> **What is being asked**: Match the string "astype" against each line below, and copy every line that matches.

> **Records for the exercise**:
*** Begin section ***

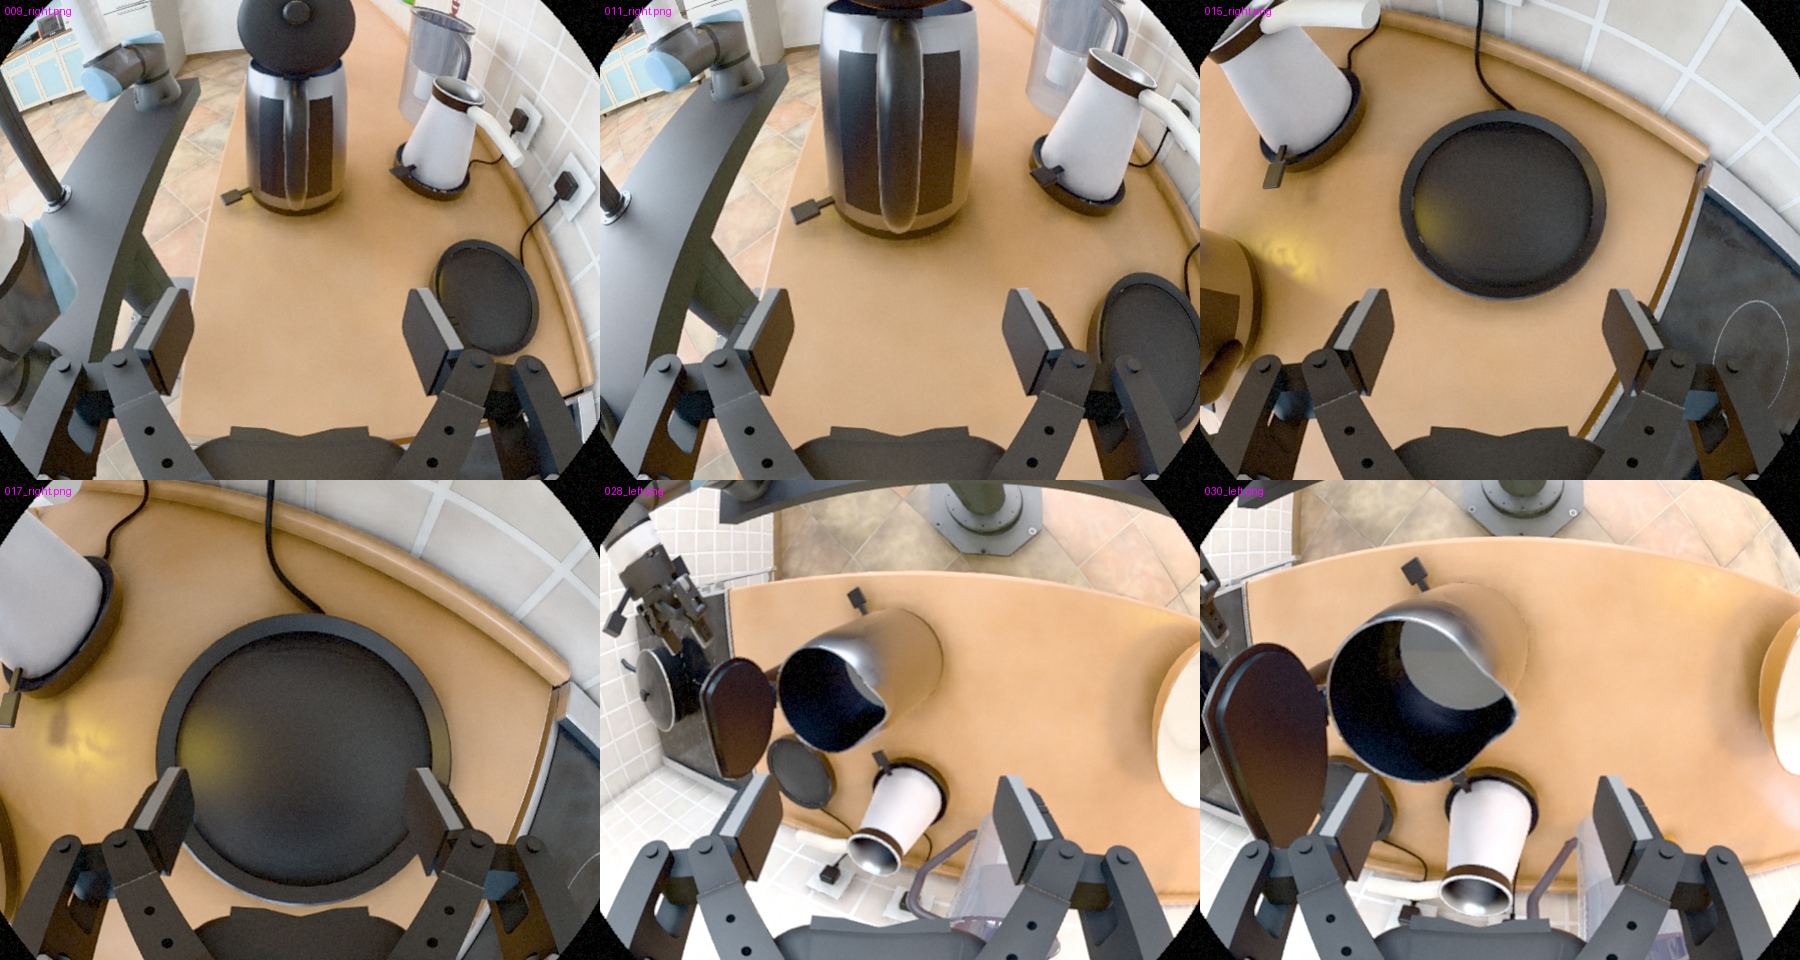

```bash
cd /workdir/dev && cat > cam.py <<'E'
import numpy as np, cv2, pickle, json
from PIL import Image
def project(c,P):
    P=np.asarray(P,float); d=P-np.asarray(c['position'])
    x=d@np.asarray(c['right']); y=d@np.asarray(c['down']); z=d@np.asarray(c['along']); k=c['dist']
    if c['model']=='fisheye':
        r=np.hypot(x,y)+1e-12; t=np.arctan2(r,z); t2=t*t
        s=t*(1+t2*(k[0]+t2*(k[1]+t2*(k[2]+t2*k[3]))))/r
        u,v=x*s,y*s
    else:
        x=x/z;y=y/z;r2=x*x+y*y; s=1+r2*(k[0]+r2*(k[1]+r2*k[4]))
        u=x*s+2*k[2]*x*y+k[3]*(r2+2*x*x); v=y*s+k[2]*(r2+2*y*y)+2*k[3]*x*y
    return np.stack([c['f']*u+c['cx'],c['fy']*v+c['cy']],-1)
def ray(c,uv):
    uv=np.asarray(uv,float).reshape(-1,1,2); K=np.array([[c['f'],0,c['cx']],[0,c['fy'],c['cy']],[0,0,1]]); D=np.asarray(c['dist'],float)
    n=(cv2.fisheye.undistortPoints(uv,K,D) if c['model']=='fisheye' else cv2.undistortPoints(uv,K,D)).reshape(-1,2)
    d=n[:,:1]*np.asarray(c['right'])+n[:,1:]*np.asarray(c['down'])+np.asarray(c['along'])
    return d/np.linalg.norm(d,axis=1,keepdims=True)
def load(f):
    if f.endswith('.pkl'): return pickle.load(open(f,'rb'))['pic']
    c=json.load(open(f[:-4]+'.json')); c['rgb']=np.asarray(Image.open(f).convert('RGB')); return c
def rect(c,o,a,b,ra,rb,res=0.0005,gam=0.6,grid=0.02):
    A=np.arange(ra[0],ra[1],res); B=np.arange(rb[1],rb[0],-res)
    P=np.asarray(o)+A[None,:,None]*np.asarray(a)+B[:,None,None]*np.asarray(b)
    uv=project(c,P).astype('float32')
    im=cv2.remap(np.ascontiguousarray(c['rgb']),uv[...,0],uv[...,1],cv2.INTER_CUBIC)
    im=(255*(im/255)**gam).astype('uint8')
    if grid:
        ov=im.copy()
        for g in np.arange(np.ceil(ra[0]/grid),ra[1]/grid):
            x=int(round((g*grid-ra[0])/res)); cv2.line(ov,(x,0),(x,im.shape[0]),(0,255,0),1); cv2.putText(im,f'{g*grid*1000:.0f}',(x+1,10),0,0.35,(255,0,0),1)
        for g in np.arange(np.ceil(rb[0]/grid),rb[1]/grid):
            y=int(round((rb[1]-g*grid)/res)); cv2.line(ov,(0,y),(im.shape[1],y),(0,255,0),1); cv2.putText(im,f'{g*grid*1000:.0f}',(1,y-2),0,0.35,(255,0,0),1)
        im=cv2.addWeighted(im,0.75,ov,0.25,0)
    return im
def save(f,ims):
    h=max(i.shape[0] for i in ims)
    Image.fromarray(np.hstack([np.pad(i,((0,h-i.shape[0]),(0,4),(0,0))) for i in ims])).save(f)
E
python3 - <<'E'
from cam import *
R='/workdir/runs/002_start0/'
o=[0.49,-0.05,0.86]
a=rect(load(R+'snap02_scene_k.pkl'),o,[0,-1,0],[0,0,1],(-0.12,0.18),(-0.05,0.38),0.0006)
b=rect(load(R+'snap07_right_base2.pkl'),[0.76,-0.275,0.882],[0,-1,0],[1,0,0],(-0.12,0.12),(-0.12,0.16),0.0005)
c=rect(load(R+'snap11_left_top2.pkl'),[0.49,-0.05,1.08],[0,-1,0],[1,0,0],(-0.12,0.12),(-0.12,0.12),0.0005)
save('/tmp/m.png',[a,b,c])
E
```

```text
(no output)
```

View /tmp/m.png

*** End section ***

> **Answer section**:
    uv=project(c,P).astype('float32')
    im=(255*(im/255)**gam).astype('uint8')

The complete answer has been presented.